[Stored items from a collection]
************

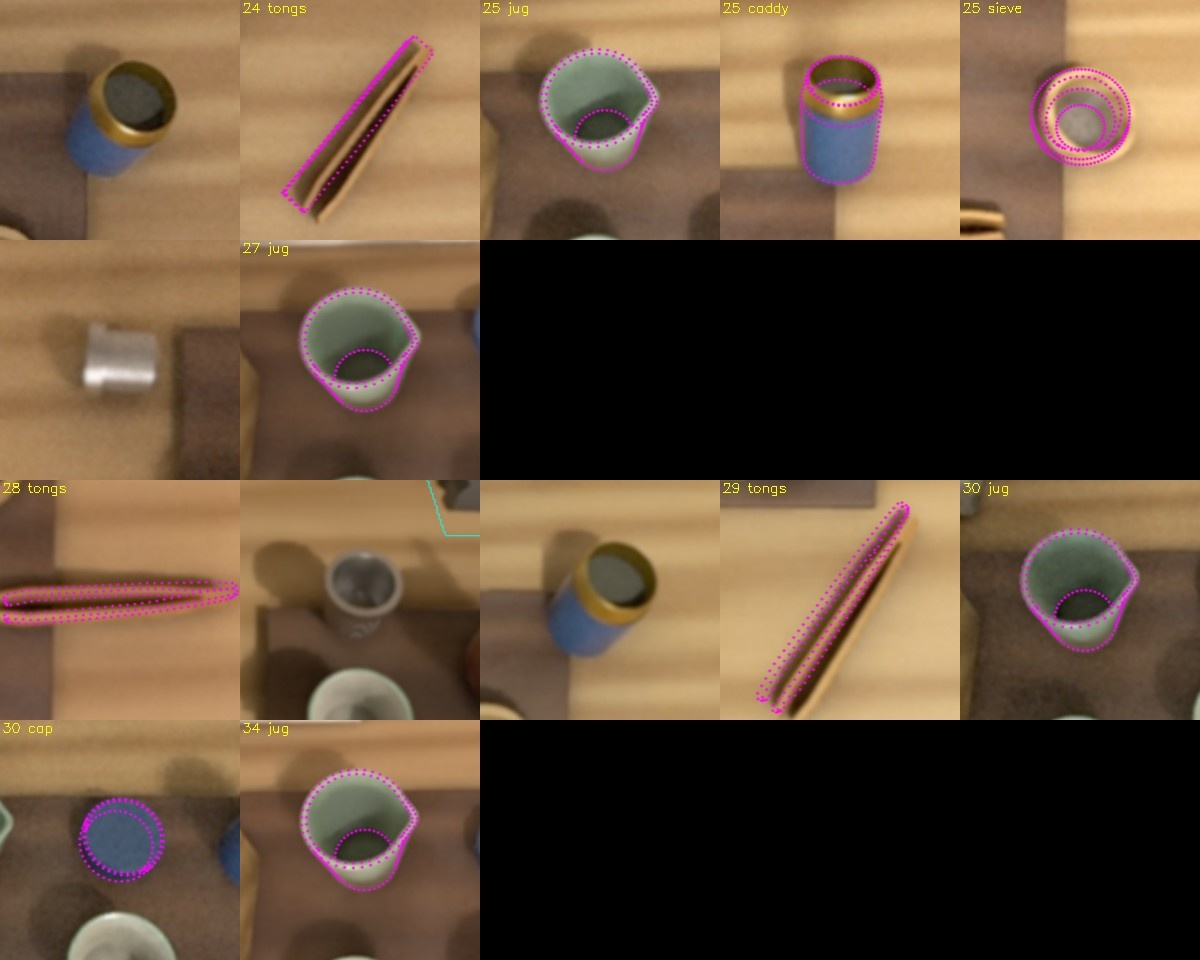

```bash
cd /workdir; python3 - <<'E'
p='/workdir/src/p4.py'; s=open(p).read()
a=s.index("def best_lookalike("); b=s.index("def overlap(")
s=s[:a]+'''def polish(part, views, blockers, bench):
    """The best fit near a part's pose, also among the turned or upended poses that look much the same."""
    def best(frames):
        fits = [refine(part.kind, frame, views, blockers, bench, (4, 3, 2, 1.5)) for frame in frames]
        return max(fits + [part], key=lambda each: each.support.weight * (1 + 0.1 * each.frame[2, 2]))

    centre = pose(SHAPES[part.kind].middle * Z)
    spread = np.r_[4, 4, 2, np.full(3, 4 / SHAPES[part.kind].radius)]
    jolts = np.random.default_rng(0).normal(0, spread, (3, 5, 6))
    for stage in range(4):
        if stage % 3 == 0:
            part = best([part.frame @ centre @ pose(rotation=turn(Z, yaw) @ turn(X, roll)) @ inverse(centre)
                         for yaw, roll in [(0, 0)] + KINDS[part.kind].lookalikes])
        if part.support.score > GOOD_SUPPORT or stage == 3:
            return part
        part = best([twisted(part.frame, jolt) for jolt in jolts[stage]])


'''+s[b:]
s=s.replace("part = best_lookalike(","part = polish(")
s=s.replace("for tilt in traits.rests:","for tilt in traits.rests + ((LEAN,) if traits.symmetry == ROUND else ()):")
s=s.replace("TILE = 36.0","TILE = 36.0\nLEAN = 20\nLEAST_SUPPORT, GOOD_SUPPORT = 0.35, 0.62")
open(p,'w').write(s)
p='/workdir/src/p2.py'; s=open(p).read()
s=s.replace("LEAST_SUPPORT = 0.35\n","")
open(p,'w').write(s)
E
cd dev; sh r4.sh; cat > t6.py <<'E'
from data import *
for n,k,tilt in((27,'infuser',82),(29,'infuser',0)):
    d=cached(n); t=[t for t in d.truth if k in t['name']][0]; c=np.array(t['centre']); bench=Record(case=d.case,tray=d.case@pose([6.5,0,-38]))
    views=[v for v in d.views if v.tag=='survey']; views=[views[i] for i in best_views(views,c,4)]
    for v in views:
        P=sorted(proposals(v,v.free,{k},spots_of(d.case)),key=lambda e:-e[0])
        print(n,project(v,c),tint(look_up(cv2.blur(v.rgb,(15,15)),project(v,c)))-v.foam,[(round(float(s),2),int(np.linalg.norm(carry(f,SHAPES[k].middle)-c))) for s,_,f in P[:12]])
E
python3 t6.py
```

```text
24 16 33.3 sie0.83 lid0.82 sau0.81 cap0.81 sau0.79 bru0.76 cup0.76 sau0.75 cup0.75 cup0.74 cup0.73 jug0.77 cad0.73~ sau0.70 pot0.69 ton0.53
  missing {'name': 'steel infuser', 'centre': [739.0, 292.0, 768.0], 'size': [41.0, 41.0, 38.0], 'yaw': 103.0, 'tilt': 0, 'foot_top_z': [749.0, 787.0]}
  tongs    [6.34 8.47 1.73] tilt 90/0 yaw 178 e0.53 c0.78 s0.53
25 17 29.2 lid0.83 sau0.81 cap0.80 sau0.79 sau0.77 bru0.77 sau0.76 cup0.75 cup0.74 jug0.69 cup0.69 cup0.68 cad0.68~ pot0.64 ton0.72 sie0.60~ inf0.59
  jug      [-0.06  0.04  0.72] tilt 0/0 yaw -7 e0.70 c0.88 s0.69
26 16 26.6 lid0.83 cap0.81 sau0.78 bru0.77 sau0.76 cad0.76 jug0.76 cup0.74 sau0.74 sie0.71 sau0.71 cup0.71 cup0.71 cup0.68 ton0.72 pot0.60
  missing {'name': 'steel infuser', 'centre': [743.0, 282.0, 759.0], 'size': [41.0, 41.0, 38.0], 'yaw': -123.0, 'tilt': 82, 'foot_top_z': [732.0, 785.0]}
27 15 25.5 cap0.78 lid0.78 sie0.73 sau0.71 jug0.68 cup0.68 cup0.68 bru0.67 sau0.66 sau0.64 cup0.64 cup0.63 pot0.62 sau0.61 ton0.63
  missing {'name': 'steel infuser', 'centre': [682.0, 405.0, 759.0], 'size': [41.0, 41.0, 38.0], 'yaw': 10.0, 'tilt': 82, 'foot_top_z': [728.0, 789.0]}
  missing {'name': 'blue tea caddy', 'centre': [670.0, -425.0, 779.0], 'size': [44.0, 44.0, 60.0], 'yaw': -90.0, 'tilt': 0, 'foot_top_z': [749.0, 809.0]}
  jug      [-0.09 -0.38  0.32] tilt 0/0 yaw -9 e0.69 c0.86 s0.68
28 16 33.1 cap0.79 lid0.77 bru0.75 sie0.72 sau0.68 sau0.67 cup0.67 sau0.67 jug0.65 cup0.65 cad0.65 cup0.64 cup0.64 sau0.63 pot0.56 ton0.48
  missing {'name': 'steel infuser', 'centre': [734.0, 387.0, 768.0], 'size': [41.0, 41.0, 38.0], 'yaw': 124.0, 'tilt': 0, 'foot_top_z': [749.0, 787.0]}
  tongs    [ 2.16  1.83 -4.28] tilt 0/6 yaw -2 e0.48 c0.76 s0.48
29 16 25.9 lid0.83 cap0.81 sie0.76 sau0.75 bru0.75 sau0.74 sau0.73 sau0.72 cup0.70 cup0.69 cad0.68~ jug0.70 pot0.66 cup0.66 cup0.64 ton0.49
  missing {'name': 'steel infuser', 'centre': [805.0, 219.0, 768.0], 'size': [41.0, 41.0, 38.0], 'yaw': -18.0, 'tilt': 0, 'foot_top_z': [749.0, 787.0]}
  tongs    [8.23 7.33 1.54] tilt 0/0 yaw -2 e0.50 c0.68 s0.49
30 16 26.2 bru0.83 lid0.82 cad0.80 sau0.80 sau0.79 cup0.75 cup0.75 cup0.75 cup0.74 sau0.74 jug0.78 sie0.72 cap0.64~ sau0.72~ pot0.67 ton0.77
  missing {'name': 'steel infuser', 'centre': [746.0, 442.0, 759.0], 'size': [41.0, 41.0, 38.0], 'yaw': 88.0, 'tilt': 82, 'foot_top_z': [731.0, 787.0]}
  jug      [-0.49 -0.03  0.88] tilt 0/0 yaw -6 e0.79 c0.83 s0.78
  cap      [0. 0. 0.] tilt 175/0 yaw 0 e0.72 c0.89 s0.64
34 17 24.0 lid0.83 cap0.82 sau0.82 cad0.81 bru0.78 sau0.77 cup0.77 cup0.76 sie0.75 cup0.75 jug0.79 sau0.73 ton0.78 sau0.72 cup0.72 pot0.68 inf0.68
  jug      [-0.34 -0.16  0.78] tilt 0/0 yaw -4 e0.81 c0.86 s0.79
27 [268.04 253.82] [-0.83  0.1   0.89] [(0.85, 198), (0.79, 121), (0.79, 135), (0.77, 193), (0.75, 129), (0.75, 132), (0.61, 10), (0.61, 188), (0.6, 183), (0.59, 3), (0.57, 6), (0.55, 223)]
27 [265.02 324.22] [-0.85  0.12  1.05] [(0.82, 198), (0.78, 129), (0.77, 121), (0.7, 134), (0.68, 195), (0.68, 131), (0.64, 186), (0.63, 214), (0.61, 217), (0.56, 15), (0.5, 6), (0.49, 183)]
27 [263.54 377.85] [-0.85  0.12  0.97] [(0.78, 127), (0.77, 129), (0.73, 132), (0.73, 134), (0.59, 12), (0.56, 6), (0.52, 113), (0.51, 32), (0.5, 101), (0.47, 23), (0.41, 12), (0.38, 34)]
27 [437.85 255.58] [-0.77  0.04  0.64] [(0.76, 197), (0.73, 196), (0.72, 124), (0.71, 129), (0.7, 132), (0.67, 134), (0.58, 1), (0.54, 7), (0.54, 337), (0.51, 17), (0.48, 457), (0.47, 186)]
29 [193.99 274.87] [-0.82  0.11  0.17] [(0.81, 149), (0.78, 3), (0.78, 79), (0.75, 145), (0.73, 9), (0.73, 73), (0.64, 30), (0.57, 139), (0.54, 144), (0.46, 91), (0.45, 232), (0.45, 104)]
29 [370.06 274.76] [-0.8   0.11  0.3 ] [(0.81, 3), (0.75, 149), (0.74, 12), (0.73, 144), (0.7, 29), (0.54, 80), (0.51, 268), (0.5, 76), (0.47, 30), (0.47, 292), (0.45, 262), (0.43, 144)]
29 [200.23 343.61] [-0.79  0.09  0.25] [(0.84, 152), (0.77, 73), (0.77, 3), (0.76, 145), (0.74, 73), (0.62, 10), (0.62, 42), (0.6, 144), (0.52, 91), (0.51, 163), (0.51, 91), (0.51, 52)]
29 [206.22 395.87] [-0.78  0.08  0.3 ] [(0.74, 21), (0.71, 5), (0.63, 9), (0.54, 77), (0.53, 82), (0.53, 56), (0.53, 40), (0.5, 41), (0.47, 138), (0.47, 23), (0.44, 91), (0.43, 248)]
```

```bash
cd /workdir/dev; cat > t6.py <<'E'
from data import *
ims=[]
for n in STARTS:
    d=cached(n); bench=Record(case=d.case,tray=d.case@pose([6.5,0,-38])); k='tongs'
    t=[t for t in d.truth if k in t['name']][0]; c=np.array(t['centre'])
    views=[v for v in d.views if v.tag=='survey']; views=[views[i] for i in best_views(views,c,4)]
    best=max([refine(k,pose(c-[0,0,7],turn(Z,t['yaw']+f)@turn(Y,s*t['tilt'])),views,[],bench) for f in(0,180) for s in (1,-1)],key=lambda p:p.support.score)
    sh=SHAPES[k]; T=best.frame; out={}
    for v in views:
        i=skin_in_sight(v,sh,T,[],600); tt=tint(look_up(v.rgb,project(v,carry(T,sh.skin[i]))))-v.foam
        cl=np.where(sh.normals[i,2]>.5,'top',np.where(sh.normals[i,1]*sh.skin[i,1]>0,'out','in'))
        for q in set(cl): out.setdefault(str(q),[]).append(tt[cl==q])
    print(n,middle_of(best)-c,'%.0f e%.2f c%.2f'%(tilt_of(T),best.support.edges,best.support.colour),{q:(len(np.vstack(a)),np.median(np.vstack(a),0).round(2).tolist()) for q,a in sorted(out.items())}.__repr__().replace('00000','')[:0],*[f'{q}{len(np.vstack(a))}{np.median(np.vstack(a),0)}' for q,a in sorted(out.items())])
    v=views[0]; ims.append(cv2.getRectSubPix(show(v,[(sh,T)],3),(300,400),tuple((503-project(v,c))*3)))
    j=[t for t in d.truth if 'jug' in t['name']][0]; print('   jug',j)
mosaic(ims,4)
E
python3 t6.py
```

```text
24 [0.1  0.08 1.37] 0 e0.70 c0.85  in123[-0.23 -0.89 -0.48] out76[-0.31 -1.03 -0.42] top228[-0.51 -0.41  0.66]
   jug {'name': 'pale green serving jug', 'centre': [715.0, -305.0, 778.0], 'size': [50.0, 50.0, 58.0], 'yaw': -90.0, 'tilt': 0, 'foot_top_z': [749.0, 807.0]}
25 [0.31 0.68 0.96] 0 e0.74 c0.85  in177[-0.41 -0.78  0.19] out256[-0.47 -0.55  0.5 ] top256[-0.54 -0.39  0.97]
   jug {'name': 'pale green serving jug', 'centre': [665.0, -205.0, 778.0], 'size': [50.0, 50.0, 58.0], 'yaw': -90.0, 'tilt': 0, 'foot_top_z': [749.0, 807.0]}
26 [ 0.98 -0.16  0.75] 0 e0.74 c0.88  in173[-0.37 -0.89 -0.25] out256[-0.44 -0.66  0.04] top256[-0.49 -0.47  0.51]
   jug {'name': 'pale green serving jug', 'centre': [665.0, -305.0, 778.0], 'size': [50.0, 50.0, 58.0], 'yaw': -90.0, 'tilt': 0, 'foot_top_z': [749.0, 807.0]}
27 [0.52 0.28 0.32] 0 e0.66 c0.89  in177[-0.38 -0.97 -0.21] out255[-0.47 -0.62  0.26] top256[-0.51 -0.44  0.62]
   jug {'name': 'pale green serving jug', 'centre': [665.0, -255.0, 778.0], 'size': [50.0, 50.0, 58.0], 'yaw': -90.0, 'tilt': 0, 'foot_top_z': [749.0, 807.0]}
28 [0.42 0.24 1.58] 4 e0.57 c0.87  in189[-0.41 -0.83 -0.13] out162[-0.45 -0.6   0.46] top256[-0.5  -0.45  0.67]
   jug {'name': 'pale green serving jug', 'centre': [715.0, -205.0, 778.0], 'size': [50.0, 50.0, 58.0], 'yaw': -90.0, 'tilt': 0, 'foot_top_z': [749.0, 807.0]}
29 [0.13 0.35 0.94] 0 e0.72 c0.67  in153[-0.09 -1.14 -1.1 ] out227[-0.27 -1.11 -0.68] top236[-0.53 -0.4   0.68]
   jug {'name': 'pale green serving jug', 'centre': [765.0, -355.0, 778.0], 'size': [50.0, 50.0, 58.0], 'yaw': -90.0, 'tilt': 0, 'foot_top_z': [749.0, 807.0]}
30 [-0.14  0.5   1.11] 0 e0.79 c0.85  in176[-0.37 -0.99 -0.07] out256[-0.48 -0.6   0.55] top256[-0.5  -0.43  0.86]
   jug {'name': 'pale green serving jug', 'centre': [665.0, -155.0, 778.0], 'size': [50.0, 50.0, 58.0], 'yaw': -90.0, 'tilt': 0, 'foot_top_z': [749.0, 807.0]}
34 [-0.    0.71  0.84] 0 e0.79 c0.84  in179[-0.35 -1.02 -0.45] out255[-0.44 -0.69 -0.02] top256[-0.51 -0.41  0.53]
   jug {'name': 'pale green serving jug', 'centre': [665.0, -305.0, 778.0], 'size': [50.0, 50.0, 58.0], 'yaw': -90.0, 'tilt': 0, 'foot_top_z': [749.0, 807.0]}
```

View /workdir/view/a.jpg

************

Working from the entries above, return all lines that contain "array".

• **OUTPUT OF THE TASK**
    d=cached(n); t=[t for t in d.truth if k in t['name']][0]; c=np.array(t['centre']); bench=Record(case=d.case,tray=d.case@pose([6.5,0,-38]))
    t=[t for t in d.truth if k in t['name']][0]; c=np.array(t['centre'])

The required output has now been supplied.